Sur un barrage, j'ai par exemple rencontré Sergueï, un milicien prorusse très déterminé. Sa famille est d'origine russe, ce qui est très courant dans le Donbass, où Staline puis les autres dirigeants de l'Union soviétique ont déporté diverses populations. Surtout, Sergueï n'a rien à perdre. Sa vie d'avant, sous le régime ukrainien, c'était le chômage, des boulots au noir, 250 euros par mois et l'incapacité de se trouver une place dans la société en modernisation de Donetsk. 

Aujourd'hui, on lui a donné une kalachnikov, des munitions et il reçoit même 200 euros par jour de la "république de Donetsk". Il a l'impression d'être acteur d'une grande cause : la libération de sa ville face aux milices "fascistes de Kiev". Il m'a même dit que son prestige auprès de ses amis avait augmenté et que les filles le regardaient avec admiration. Pourquoi Sergueï rendrait-il les armes ? Qui le convaincra de le faire ? 
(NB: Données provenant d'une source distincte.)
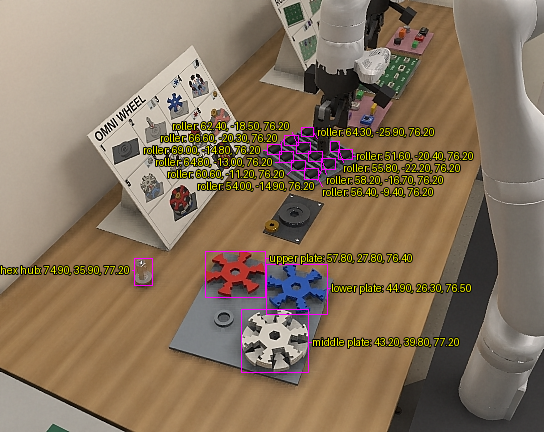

Pas Petro Porochenko, président d'une administration qu'il méprise ; pas non plus Vladimir Poutine, qui n'est pas son président. Sergueï rêve d'un Donbass indépendant mais adossé à la Russie... Dites-lui que ce scénario est connu, que l'Abkhazie, l'Ossétie du Sud, la Transnistrie ont sombré dans le sous-développement et l'économie mafieuse avec ce schéma. Il vous répondra que vous n'êtes qu'un Occidental forcément perverti par l'Amérique et que vous ne comprenez rien au destin des peuples slaves. 

Le Donbass va dans le mur, mais il y va fièrement ; c'est probablement cela le plus triste.